Mussallem, who is also chief executive officer of heart valve maker Edwards Lifesciences (EW.N), said that as hospitals face increasing pressure to cut costs, one way is to push prices lower.

"I would expect, if anything, for that to be more intense in the future," Mussallem said.

FINANCIAL TIES, 'KNOTTY' PROBLEMS

For Tenet Healthcare Corp (THC.N), reining in the high cost of medical devices is one of its biggest challenges, said Trevor Fetter, CEO of the No. 3 U.S. hospital chain.

"Margins on devices are extremely high," especially on cardiac and orthopedic devices, Fetter said.

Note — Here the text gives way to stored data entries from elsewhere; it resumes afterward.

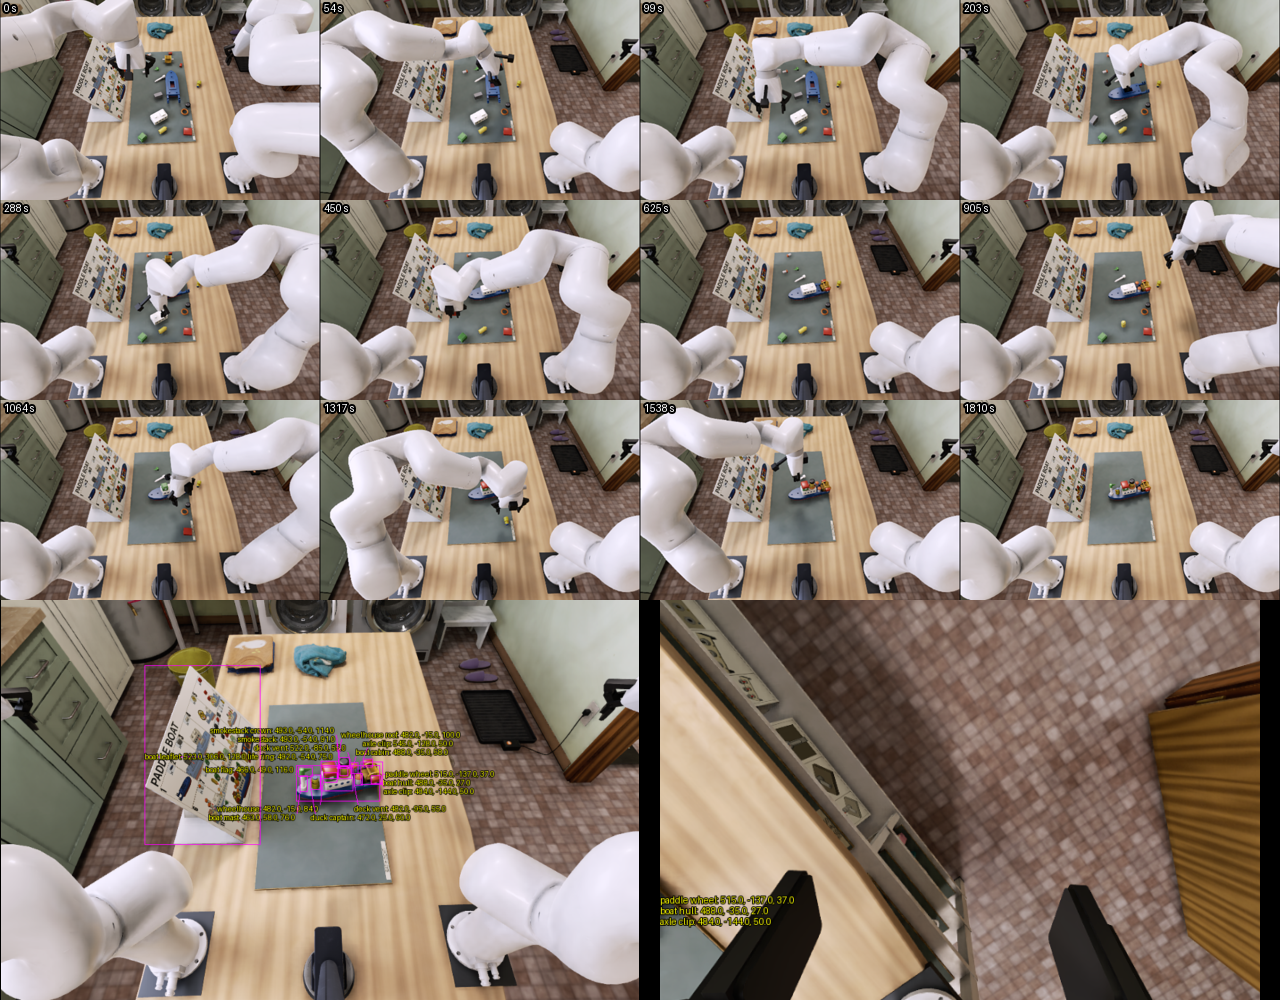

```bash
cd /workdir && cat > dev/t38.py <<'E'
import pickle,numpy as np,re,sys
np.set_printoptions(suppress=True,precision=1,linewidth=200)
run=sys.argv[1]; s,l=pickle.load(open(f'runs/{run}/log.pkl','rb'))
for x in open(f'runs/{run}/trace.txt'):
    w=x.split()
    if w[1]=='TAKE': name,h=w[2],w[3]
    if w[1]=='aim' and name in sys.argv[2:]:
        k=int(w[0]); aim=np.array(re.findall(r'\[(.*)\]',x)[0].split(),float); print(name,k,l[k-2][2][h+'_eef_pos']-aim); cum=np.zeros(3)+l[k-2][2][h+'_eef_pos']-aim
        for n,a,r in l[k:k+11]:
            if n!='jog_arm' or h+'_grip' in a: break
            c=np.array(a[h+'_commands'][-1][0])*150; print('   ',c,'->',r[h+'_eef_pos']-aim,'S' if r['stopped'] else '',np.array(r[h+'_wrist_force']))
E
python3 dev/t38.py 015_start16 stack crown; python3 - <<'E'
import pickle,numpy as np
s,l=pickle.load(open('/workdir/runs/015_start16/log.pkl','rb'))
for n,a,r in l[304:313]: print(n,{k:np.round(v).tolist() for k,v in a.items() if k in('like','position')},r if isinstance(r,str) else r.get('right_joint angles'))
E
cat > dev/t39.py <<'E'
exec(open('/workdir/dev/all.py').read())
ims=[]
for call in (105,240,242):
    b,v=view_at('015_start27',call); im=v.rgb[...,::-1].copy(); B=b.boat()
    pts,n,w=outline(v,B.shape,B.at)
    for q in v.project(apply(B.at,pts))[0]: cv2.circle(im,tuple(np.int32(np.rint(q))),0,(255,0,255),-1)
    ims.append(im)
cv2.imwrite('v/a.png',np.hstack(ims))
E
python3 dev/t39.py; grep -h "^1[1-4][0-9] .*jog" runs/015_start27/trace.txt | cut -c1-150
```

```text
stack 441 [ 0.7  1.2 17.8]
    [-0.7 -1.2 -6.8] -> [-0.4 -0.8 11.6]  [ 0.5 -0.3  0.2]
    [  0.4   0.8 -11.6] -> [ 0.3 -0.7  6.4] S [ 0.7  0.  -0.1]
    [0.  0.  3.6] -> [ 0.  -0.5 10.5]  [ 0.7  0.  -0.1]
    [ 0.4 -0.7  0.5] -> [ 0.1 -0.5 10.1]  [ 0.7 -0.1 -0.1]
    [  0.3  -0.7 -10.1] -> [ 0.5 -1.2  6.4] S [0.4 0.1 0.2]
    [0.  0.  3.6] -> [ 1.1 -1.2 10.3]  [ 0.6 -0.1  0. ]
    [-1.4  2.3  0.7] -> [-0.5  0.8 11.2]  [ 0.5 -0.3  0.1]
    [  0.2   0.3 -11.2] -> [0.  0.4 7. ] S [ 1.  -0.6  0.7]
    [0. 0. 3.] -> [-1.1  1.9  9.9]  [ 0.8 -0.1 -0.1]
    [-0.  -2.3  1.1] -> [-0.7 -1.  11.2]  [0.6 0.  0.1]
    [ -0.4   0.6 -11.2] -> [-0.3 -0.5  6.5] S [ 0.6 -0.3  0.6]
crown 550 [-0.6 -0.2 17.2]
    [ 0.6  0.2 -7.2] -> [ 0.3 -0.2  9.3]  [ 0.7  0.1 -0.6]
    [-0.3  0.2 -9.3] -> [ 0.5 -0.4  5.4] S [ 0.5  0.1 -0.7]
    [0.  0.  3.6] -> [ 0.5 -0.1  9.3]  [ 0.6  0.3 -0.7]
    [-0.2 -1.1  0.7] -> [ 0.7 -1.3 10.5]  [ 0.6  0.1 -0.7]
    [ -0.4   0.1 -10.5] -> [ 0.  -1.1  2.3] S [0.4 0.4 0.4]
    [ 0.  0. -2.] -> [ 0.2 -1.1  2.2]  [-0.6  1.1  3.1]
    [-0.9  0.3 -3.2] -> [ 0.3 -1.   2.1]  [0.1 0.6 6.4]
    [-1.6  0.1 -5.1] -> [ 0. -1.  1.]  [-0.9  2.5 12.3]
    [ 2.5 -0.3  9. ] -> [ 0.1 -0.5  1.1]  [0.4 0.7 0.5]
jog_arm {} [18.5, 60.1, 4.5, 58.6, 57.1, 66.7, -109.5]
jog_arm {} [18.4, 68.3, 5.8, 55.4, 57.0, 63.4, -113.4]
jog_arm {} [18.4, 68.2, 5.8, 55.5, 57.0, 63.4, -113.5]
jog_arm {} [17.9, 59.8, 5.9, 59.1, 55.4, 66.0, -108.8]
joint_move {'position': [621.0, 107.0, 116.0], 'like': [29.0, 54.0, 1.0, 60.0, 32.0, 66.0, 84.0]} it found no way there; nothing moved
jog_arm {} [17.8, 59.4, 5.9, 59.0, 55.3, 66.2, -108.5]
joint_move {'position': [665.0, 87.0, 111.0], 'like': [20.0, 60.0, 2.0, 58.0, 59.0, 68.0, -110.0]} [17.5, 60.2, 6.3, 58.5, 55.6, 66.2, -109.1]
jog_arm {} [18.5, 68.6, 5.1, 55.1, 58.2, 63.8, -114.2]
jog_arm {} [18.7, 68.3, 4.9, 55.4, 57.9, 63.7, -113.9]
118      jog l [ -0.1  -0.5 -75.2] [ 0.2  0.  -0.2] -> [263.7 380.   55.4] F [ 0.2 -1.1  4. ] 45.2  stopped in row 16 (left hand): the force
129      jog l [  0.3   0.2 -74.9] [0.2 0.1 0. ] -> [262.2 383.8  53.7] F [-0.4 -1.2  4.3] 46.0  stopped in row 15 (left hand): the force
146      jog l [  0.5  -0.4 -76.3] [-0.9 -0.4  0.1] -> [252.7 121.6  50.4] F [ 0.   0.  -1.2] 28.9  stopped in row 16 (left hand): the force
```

But while hospitals bear the cost of those products, he said, their ability to negotiate better pricing is limited because doctors influence the selection of the devices.

"That is a really knotty problem," he said, due to the often murky financial relationships between many physician specialists and device makers, another issue the U.S. Congress has been trying to address.

Doctors sometimes receive consulting fees or royalties from manufacturers for collaborating in the development of medical technology and thus often have strong preferences for certain products.

Proposals to require physicians to disclose their financial ties with medical device makers have been percolating in the U.S. Congress long before the Obama Administration committed to reforming the healthcare system.

"If we all knew what the payments and sale practices were," Fetter said, "that would probably bring the cost down pretty quickly."

To make matters worse, he said, the government pays hospitals a fixed price when a physician performs a medical procedure, regardless of the cost of the devices or instruments used.

Big device makers such as Boston Scientific Corp (BSX.N) and Johnson & Johnson (JNJ.N) in recent weeks have said they've seen pricing pressure intensify as key markets weakened in the global economic downturn.

Beckman Coulter (BEC.N) Chief Executive Officer Scott Garrett told the Reuters Health Summit that he saw no let-up in this trend, even in the absence of healthcare reform.

"Pricing in my career has only gone one way, and that's down," he said. "We're always expecting pricing pressure."